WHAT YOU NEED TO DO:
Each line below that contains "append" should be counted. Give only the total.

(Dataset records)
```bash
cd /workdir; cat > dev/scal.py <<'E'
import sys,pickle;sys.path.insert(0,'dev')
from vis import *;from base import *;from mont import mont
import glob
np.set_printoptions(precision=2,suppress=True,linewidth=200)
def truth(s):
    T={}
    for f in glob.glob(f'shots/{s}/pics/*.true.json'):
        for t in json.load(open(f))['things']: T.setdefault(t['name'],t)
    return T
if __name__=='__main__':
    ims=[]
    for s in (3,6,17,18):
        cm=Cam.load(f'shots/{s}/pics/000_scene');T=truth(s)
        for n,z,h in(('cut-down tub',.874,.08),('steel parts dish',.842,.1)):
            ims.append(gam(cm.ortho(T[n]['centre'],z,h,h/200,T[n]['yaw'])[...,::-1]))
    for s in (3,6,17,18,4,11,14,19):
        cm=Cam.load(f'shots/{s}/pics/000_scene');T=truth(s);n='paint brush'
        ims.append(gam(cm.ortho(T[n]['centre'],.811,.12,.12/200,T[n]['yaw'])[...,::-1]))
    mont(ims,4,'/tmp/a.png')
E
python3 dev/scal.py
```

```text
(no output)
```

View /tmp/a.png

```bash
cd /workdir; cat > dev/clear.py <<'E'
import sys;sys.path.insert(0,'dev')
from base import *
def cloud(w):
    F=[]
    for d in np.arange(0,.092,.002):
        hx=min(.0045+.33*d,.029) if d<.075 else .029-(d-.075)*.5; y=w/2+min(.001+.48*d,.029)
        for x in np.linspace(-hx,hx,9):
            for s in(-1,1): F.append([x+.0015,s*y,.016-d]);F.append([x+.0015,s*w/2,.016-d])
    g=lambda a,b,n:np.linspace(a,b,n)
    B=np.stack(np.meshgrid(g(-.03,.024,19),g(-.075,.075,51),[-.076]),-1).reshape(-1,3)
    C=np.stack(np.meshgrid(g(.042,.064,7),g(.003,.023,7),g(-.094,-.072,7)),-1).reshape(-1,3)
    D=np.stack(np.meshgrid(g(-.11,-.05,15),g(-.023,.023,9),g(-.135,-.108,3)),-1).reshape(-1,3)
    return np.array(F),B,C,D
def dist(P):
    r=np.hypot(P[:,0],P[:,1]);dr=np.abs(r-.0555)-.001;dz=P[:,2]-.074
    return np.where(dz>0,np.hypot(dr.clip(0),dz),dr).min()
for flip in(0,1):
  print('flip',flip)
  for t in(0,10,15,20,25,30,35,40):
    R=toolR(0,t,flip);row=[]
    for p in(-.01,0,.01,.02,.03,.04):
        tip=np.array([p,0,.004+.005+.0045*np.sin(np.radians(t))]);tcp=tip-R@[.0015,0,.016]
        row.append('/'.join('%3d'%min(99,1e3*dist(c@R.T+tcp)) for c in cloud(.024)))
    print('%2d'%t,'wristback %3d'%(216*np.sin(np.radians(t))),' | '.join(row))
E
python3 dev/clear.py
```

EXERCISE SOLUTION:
4